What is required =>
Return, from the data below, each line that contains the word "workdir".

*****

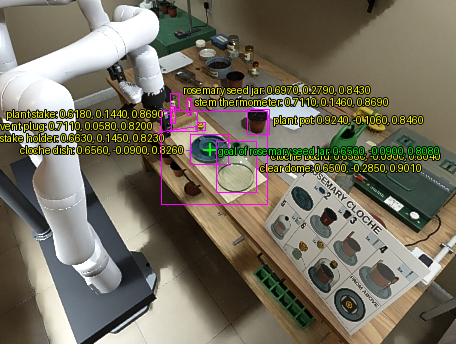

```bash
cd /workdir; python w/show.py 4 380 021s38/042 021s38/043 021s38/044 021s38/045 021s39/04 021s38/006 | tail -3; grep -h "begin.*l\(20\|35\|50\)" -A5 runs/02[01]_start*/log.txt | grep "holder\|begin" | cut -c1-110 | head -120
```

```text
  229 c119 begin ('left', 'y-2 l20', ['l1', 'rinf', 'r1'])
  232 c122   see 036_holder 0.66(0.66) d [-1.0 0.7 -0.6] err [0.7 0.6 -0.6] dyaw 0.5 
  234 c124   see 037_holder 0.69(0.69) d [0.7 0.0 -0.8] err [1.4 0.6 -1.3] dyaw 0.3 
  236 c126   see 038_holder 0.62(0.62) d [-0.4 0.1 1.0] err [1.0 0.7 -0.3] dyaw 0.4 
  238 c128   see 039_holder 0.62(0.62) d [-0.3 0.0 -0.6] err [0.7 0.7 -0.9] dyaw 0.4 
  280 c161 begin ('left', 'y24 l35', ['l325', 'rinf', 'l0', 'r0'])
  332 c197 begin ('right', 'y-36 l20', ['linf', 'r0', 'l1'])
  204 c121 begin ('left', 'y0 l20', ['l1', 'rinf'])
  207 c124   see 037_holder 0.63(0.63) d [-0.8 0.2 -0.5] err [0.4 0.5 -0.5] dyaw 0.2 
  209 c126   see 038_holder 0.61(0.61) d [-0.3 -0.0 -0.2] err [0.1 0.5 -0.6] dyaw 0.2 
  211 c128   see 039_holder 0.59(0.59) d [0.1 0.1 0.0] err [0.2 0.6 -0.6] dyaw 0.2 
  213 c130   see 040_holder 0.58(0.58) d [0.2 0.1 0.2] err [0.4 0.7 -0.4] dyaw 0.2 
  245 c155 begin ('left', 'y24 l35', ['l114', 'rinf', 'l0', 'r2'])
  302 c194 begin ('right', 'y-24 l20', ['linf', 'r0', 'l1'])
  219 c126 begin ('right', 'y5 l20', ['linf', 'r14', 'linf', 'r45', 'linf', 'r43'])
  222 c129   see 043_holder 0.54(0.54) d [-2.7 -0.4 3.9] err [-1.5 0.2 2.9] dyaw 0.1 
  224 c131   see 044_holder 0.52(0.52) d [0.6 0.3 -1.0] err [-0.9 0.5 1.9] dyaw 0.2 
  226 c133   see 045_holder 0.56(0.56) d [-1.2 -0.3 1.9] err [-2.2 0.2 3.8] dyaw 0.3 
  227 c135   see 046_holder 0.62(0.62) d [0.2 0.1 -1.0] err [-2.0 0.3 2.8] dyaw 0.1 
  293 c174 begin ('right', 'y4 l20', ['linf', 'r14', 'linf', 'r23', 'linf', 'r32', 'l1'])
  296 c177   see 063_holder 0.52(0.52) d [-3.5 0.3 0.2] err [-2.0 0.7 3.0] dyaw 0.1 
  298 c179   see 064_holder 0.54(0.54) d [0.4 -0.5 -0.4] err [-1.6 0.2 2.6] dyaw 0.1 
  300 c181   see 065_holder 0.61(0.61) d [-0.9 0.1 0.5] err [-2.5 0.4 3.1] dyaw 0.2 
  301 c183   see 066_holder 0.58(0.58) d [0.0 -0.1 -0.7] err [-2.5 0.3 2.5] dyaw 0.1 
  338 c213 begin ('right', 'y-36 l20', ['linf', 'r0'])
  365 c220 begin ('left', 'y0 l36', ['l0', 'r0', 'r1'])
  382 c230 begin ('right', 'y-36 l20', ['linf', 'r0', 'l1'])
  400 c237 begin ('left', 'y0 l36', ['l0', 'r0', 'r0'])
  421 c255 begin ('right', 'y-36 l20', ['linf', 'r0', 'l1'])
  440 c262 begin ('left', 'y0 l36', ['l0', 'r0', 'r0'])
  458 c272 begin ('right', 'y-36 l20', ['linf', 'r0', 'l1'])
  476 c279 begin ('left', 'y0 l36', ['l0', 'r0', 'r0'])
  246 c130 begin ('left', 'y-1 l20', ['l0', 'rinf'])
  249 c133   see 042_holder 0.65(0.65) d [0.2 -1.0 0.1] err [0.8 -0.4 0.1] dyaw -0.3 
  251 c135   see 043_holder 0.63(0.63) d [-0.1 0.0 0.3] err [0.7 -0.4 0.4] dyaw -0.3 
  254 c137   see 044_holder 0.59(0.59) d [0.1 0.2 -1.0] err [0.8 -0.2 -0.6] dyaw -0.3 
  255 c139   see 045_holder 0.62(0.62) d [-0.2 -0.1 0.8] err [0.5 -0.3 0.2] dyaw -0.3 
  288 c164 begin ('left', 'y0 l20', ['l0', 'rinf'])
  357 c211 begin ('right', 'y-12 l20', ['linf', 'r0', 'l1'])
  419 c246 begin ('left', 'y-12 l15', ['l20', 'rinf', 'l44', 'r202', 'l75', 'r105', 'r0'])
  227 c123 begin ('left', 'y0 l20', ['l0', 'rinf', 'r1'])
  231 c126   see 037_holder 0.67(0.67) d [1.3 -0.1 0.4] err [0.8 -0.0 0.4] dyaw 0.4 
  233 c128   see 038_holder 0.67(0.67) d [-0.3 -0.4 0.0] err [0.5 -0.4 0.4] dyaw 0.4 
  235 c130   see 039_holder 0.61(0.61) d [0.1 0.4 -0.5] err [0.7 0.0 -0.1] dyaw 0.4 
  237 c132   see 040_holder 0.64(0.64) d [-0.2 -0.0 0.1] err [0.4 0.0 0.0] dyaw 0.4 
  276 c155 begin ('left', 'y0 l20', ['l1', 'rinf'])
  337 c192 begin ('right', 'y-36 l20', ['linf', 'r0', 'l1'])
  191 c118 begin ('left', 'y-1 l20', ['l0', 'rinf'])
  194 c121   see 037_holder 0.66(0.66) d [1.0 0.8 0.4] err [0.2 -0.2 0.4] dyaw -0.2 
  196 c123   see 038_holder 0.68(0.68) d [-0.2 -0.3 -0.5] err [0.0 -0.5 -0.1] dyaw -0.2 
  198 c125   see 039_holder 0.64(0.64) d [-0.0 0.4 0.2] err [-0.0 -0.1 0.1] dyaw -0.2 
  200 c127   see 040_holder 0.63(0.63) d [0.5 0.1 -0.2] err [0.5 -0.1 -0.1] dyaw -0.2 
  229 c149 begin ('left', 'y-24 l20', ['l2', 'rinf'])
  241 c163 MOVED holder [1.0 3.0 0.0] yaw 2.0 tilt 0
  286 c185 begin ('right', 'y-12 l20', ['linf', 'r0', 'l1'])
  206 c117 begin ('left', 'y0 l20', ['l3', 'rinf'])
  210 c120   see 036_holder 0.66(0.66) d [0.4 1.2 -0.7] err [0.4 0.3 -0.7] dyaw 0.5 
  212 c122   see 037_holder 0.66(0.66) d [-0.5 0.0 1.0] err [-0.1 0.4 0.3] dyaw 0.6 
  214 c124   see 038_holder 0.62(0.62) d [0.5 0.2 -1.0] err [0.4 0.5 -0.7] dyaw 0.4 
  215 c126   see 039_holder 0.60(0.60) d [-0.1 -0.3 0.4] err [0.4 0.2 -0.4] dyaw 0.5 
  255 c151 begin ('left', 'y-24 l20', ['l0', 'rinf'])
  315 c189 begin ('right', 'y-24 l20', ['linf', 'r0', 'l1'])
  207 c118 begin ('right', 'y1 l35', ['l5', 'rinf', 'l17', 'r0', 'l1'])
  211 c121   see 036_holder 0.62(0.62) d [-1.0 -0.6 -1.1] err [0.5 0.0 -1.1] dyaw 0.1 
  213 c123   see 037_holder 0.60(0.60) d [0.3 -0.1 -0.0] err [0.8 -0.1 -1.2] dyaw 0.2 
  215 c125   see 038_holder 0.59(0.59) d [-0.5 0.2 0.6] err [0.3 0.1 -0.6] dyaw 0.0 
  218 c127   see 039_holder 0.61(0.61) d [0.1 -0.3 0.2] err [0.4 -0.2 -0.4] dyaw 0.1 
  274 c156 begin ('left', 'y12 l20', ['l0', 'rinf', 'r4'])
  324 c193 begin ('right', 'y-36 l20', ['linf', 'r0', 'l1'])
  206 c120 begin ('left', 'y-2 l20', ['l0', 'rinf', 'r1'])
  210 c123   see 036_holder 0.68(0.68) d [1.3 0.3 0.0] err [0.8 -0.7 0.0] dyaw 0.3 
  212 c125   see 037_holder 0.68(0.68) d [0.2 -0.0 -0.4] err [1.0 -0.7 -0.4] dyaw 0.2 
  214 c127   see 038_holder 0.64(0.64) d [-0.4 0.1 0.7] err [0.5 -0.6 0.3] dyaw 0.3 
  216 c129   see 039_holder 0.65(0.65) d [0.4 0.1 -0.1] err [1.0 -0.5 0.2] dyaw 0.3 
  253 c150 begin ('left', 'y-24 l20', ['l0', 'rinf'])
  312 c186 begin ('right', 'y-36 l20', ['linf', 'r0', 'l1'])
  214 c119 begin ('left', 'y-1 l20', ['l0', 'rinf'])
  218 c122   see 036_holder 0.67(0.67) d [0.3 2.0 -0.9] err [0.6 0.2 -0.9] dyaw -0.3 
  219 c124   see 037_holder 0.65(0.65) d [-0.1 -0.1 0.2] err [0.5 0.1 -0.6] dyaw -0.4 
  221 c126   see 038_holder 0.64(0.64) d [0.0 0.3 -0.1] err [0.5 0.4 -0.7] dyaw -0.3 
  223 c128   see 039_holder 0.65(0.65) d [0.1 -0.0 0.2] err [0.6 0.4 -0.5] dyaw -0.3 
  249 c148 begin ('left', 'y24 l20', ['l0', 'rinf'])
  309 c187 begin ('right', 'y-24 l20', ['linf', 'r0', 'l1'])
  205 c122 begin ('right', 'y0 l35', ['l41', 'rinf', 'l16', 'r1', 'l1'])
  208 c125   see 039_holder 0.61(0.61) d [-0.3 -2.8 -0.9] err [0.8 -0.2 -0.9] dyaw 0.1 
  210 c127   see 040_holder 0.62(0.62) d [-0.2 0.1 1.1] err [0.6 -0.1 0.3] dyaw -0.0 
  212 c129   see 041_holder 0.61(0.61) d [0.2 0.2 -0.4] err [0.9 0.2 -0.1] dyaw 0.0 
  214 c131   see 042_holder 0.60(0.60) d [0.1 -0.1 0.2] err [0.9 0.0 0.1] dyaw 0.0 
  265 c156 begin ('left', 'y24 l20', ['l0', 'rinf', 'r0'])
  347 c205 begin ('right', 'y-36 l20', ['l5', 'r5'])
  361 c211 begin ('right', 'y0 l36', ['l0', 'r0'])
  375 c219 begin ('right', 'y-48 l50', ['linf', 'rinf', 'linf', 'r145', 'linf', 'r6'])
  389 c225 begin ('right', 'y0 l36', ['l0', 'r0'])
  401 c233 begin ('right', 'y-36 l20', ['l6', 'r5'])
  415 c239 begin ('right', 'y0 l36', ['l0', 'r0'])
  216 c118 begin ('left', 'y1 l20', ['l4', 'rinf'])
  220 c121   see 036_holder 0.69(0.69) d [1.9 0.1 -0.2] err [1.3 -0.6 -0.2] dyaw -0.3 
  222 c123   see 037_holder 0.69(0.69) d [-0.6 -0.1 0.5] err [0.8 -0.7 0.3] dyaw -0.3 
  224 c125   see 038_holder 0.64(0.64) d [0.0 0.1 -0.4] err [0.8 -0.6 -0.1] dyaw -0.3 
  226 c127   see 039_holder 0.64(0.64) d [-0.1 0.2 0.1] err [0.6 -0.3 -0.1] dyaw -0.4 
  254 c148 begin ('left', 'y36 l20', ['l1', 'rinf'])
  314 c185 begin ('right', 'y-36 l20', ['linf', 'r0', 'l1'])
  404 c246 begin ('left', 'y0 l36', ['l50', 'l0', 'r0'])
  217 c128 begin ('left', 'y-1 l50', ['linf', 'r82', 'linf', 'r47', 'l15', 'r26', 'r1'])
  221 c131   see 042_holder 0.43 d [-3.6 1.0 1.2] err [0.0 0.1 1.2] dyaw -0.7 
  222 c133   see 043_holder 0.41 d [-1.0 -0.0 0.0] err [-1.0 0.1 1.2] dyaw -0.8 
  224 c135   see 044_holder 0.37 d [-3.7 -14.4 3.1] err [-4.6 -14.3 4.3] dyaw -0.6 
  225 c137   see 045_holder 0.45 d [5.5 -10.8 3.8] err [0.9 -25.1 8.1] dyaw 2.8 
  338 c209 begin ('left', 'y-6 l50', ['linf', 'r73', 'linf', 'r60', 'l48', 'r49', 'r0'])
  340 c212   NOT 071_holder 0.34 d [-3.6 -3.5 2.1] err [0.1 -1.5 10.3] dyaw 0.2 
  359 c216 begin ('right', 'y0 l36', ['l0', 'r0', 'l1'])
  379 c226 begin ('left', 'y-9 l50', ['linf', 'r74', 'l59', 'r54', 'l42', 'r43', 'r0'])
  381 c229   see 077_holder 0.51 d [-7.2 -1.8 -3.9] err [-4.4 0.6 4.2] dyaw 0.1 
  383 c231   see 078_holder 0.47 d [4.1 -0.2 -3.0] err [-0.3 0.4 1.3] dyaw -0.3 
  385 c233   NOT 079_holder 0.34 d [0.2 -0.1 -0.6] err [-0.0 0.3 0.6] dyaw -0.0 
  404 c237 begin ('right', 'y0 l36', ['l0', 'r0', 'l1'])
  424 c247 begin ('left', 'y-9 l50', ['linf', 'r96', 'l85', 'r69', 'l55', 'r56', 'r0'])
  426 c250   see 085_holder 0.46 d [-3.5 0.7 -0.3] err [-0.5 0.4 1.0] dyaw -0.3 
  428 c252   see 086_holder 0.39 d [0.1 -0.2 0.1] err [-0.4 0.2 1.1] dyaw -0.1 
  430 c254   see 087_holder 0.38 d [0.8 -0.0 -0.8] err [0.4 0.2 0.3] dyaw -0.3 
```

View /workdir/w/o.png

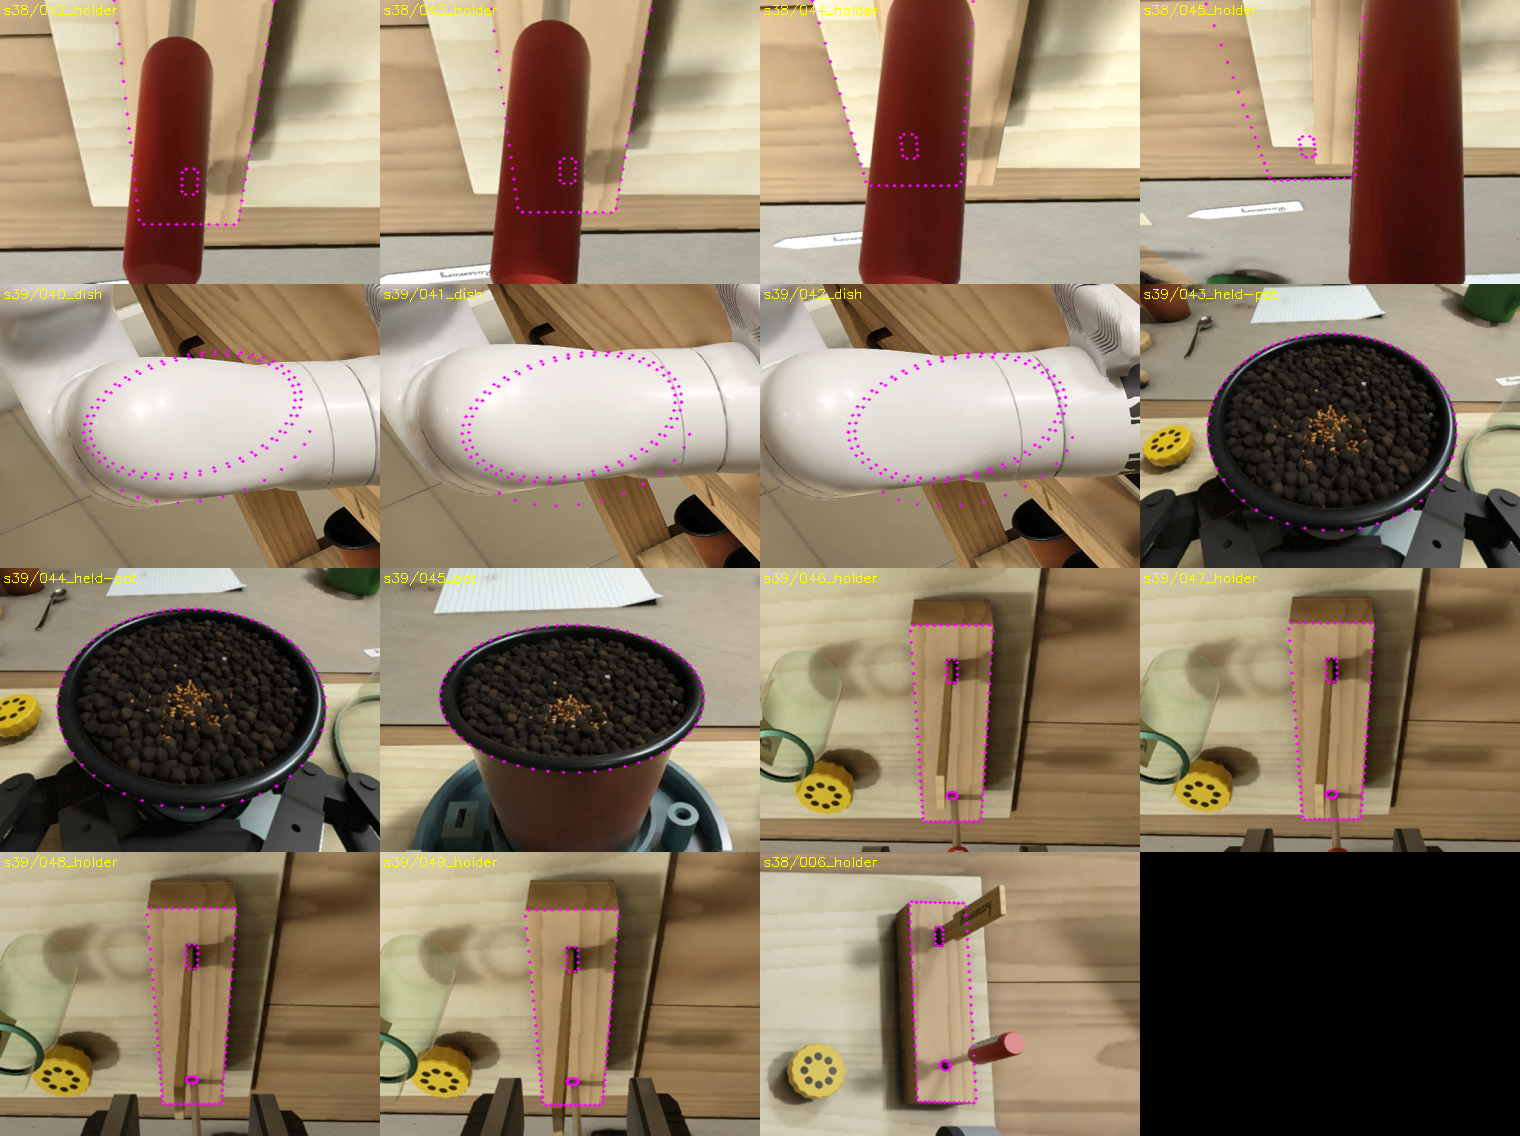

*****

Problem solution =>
cd /workdir; python w/show.py 4 380 021s38/042 021s38/043 021s38/044 021s38/045 021s39/04 021s38/006 | tail -3; grep -h "begin.*l\(20\|35\|50\)" -A5 runs/02[01]_start*/log.txt | grep "holder\|begin" | cut -c1-110 | head -120
View /workdir/w/o.png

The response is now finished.